Schütt Heiko H, Rothkegel Lars O M, Trukenbrod Hans A, Engbert Ralf, Wichmann Felix A
Neural Information Processing Group, Universität Tübingen, Tübingen, Germany.
Experimental and Biological Psychology, University of Potsdam, Potsdam, Germany.
J Vis. 2019 Mar 1;19(3):1. doi: 10.1167/19.3.1.
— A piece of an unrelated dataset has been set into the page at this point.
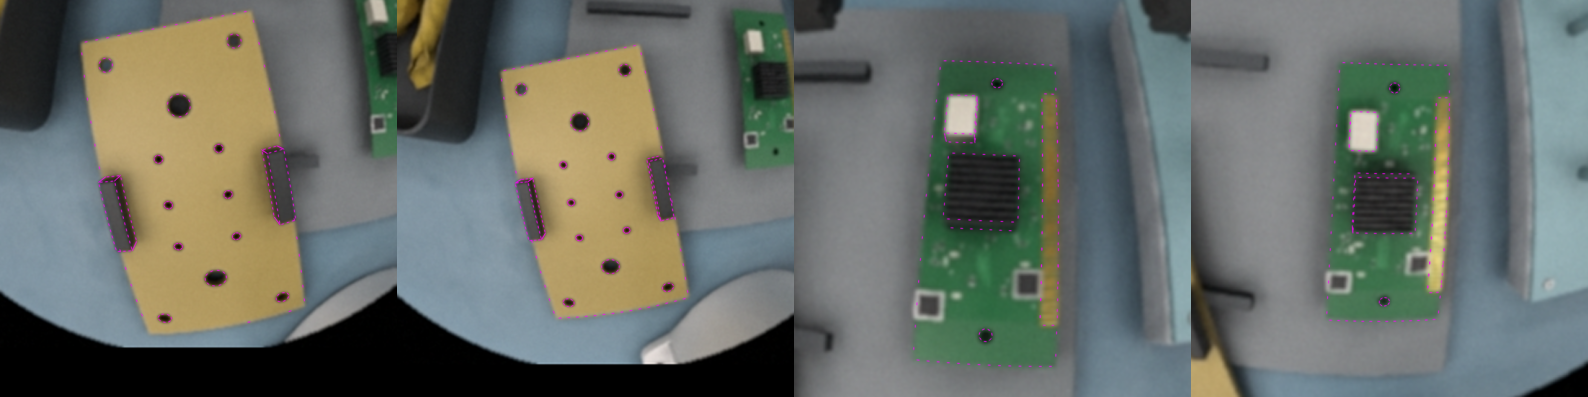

Bottom-up and top-down as well as low-level and high-level factors influence where we fixate when viewing natural scenes. However, the importance of each of these factors and how they interact remains a matter of debate. Here, we disentangle these factors by analyzing their influence over time. For this purpose, we develop a saliency model that is based on the internal representation of a recent early spatial vision model to measure the low-level, bottom-up factor. To measure the influence of high-level, bottom-up features, we use a recent deep neural network-based saliency model. To account for top-down influences, we evaluate the models on two large data sets with different tasks: first, a memorization task and, second, a search task. Our results lend support to a separation of visual scene exploration into three phases: the first saccade, an initial guided exploration characterized by a gradual broadening of the fixation density, and a steady state that is reached after roughly 10 fixations. Saccade-target selection during the initial exploration and in the steady state is related to similar areas of interest, which are better predicted when including high-level features. In the search data set, fixation locations are determined predominantly by top-down processes. In contrast, the first fixation follows a different fixation density and contains a strong central fixation bias. Nonetheless, first fixations are guided strongly by image properties, and as early as 200 ms after image onset, fixations are better predicted by high-level information. We conclude that any low-level, bottom-up factors are mainly limited to the generation of the first saccade. All saccades are better explained when high-level features are considered, and later, this high-level, bottom-up control can be overruled by top-down influences.
自下而上和自上而下以及低级和高级因素会影响我们在观看自然场景时的注视位置。然而,这些因素各自的重要性以及它们如何相互作用仍是一个有争议的问题。在这里,我们通过分析它们随时间的影响来理清这些因素。为此,我们开发了一种显著性模型,该模型基于最近的早期空间视觉模型的内部表示来测量低级、自下而上的因素。为了测量高级、自上而下特征的影响,我们使用了一种基于深度神经网络的最新显著性模型。为了考虑自上而下的影响,我们在两个具有不同任务的大数据集上评估这些模型:第一,一个记忆任务;第二,一个搜索任务。我们的结果支持将视觉场景探索分为三个阶段:第一次扫视、以注视密度逐渐扩大为特征的初始引导探索,以及在大约10次注视后达到的稳定状态。初始探索和稳定状态期间的扫视目标选择与相似的感兴趣区域相关,当包含高级特征时,这些区域能得到更好的预测。在搜索数据集中,注视位置主要由自上而下的过程决定。相比之下,第一次注视遵循不同的注视密度,并且包含强烈的中央注视偏向。尽管如此,第一次注视受到图像属性的强烈引导,并且在图像呈现后最早200毫秒,注视就能通过高级信息得到更好的预测。我们得出结论,任何低级、自下而上的因素主要限于第一次扫视的产生。当考虑高级特征时,所有扫视都能得到更好的解释,并且在后期,这种高级、自上而下的控制可能会被自上而下的影响所推翻。